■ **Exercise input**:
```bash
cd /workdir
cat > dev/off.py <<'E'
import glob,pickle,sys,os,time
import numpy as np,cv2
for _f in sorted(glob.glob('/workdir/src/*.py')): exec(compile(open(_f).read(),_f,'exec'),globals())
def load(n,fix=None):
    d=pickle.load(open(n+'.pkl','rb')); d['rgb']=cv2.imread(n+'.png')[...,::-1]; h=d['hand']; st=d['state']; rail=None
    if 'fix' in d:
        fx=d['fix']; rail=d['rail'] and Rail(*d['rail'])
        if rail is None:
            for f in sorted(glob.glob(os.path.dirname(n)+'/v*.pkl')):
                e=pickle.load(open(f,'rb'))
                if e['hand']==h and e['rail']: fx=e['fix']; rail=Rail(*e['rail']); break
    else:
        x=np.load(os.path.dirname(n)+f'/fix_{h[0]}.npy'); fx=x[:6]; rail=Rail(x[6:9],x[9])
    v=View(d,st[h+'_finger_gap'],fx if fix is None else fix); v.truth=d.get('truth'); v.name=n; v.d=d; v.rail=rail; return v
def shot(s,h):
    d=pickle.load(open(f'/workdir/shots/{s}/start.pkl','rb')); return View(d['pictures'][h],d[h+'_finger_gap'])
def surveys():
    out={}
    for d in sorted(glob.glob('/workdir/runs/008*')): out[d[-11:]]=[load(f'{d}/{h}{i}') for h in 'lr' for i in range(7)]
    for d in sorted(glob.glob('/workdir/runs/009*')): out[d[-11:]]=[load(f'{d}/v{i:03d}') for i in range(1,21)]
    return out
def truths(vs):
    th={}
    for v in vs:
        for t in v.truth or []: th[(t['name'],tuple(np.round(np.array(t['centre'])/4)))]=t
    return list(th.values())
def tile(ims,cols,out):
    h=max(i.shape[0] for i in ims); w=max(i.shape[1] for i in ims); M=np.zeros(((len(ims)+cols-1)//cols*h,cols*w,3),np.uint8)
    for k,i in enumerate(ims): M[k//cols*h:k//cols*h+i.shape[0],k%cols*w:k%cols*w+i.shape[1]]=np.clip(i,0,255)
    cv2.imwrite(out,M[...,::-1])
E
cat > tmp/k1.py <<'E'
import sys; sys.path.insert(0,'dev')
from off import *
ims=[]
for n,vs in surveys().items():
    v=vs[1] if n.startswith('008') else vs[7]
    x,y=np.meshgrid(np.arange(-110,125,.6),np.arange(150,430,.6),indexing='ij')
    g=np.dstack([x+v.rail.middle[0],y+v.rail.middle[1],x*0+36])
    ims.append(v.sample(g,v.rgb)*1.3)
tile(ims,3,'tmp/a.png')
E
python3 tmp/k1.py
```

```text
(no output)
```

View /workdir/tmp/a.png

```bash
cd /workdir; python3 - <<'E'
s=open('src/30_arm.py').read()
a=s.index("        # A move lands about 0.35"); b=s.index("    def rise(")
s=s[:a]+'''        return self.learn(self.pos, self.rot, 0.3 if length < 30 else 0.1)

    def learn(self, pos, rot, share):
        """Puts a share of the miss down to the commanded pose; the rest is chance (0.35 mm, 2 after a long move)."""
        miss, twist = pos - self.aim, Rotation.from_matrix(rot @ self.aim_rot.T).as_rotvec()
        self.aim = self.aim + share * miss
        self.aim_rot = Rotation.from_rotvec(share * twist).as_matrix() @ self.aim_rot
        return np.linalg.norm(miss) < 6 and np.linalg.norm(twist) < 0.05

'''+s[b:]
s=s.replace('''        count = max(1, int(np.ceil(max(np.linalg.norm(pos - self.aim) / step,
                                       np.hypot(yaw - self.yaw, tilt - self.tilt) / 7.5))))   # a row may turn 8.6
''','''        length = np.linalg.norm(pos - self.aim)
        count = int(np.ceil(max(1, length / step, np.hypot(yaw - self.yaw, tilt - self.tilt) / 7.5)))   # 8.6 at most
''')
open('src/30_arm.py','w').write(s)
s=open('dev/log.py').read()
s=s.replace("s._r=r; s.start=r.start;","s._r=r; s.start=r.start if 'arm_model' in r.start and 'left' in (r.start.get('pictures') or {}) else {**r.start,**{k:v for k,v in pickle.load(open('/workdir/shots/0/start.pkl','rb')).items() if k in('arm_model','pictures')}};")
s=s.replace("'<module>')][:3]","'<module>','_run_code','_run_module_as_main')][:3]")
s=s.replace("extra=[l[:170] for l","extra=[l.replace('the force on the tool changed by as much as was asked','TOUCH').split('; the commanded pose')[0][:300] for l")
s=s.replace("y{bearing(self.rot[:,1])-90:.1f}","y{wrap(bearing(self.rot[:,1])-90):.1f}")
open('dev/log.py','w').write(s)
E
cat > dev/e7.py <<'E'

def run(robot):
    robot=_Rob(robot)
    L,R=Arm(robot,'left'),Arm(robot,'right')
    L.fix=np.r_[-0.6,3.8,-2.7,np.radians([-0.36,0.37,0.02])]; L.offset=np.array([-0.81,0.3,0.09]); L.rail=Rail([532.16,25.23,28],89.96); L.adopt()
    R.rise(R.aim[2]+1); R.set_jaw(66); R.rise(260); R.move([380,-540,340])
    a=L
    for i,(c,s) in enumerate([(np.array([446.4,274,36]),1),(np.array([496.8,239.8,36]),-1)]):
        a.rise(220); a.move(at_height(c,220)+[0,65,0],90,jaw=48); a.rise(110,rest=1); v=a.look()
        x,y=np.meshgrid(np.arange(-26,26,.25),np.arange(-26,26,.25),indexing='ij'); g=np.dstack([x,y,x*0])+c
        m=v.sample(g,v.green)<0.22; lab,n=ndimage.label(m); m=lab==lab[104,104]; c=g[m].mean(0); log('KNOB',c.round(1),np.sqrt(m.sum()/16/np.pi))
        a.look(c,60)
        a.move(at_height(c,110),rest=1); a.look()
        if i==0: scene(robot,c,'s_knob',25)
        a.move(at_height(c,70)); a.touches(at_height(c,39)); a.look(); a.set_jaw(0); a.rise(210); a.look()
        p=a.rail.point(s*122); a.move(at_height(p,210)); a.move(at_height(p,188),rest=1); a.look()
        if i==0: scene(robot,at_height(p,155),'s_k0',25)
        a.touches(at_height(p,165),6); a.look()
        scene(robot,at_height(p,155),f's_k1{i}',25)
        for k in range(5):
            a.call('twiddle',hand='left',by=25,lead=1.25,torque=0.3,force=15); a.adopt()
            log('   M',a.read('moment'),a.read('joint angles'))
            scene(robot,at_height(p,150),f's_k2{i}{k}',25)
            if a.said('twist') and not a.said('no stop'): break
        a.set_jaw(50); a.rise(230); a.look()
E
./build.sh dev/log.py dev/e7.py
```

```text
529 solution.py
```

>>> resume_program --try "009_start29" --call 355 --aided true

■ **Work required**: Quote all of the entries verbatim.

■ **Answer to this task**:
```bash
cd /workdir
cat > dev/off.py <<'E'
import glob,pickle,sys,os,time
import numpy as np,cv2
for _f in sorted(glob.glob('/workdir/src/*.py')): exec(compile(open(_f).read(),_f,'exec'),globals())
def load(n,fix=None):
    d=pickle.load(open(n+'.pkl','rb')); d['rgb']=cv2.imread(n+'.png')[...,::-1]; h=d['hand']; st=d['state']; rail=None
    if 'fix' in d:
        fx=d['fix']; rail=d['rail'] and Rail(*d['rail'])
        if rail is None:
            for f in sorted(glob.glob(os.path.dirname(n)+'/v*.pkl')):
                e=pickle.load(open(f,'rb'))
                if e['hand']==h and e['rail']: fx=e['fix']; rail=Rail(*e['rail']); break
    else:
        x=np.load(os.path.dirname(n)+f'/fix_{h[0]}.npy'); fx=x[:6]; rail=Rail(x[6:9],x[9])
    v=View(d,st[h+'_finger_gap'],fx if fix is None else fix); v.truth=d.get('truth'); v.name=n; v.d=d; v.rail=rail; return v
def shot(s,h):
    d=pickle.load(open(f'/workdir/shots/{s}/start.pkl','rb')); return View(d['pictures'][h],d[h+'_finger_gap'])
def surveys():
    out={}
    for d in sorted(glob.glob('/workdir/runs/008*')): out[d[-11:]]=[load(f'{d}/{h}{i}') for h in 'lr' for i in range(7)]
    for d in sorted(glob.glob('/workdir/runs/009*')): out[d[-11:]]=[load(f'{d}/v{i:03d}') for i in range(1,21)]
    return out
def truths(vs):
    th={}
    for v in vs:
        for t in v.truth or []: th[(t['name'],tuple(np.round(np.array(t['centre'])/4)))]=t
    return list(th.values())
def tile(ims,cols,out):
    h=max(i.shape[0] for i in ims); w=max(i.shape[1] for i in ims); M=np.zeros(((len(ims)+cols-1)//cols*h,cols*w,3),np.uint8)
    for k,i in enumerate(ims): M[k//cols*h:k//cols*h+i.shape[0],k%cols*w:k%cols*w+i.shape[1]]=np.clip(i,0,255)
    cv2.imwrite(out,M[...,::-1])
E
cat > tmp/k1.py <<'E'
import sys; sys.path.insert(0,'dev')
from off import *
ims=[]
for n,vs in surveys().items():
    v=vs[1] if n.startswith('008') else vs[7]
    x,y=np.meshgrid(np.arange(-110,125,.6),np.arange(150,430,.6),indexing='ij')
    g=np.dstack([x+v.rail.middle[0],y+v.rail.middle[1],x*0+36])
    ims.append(v.sample(g,v.rgb)*1.3)
tile(ims,3,'tmp/a.png')
E
python3 tmp/k1.py
```

```text
(no output)
```

View /workdir/tmp/a.png

```bash
cd /workdir; python3 - <<'E'
s=open('src/30_arm.py').read()
a=s.index("        # A move lands about 0.35"); b=s.index("    def rise(")
s=s[:a]+'''        return self.learn(self.pos, self.rot, 0.3 if length < 30 else 0.1)

    def learn(self, pos, rot, share):
        """Puts a share of the miss down to the commanded pose; the rest is chance (0.35 mm, 2 after a long move)."""
        miss, twist = pos - self.aim, Rotation.from_matrix(rot @ self.aim_rot.T).as_rotvec()
        self.aim = self.aim + share * miss
        self.aim_rot = Rotation.from_rotvec(share * twist).as_matrix() @ self.aim_rot
        return np.linalg.norm(miss) < 6 and np.linalg.norm(twist) < 0.05

'''+s[b:]
s=s.replace('''        count = max(1, int(np.ceil(max(np.linalg.norm(pos - self.aim) / step,
                                       np.hypot(yaw - self.yaw, tilt - self.tilt) / 7.5))))   # a row may turn 8.6
''','''        length = np.linalg.norm(pos - self.aim)
        count = int(np.ceil(max(1, length / step, np.hypot(yaw - self.yaw, tilt - self.tilt) / 7.5)))   # 8.6 at most
''')
open('src/30_arm.py','w').write(s)
s=open('dev/log.py').read()
s=s.replace("s._r=r; s.start=r.start;","s._r=r; s.start=r.start if 'arm_model' in r.start and 'left' in (r.start.get('pictures') or {}) else {**r.start,**{k:v for k,v in pickle.load(open('/workdir/shots/0/start.pkl','rb')).items() if k in('arm_model','pictures')}};")
s=s.replace("'<module>')][:3]","'<module>','_run_code','_run_module_as_main')][:3]")
s=s.replace("extra=[l[:170] for l","extra=[l.replace('the force on the tool changed by as much as was asked','TOUCH').split('; the commanded pose')[0][:300] for l")
s=s.replace("y{bearing(self.rot[:,1])-90:.1f}","y{wrap(bearing(self.rot[:,1])-90):.1f}")
open('dev/log.py','w').write(s)
E
cat > dev/e7.py <<'E'

def run(robot):
    robot=_Rob(robot)
    L,R=Arm(robot,'left'),Arm(robot,'right')
    L.fix=np.r_[-0.6,3.8,-2.7,np.radians([-0.36,0.37,0.02])]; L.offset=np.array([-0.81,0.3,0.09]); L.rail=Rail([532.16,25.23,28],89.96); L.adopt()
    R.rise(R.aim[2]+1); R.set_jaw(66); R.rise(260); R.move([380,-540,340])
    a=L
    for i,(c,s) in enumerate([(np.array([446.4,274,36]),1),(np.array([496.8,239.8,36]),-1)]):
        a.rise(220); a.move(at_height(c,220)+[0,65,0],90,jaw=48); a.rise(110,rest=1); v=a.look()
        x,y=np.meshgrid(np.arange(-26,26,.25),np.arange(-26,26,.25),indexing='ij'); g=np.dstack([x,y,x*0])+c
        m=v.sample(g,v.green)<0.22; lab,n=ndimage.label(m); m=lab==lab[104,104]; c=g[m].mean(0); log('KNOB',c.round(1),np.sqrt(m.sum()/16/np.pi))
        a.look(c,60)
        a.move(at_height(c,110),rest=1); a.look()
        if i==0: scene(robot,c,'s_knob',25)
        a.move(at_height(c,70)); a.touches(at_height(c,39)); a.look(); a.set_jaw(0); a.rise(210); a.look()
        p=a.rail.point(s*122); a.move(at_height(p,210)); a.move(at_height(p,188),rest=1); a.look()
        if i==0: scene(robot,at_height(p,155),'s_k0',25)
        a.touches(at_height(p,165),6); a.look()
        scene(robot,at_height(p,155),f's_k1{i}',25)
        for k in range(5):
            a.call('twiddle',hand='left',by=25,lead=1.25,torque=0.3,force=15); a.adopt()
            log('   M',a.read('moment'),a.read('joint angles'))
            scene(robot,at_height(p,150),f's_k2{i}{k}',25)
            if a.said('twist') and not a.said('no stop'): break
        a.set_jaw(50); a.rise(230); a.look()
E
./build.sh dev/log.py dev/e7.py
```

```text
529 solution.py
```

>>> resume_program --try "009_start29" --call 355 --aided true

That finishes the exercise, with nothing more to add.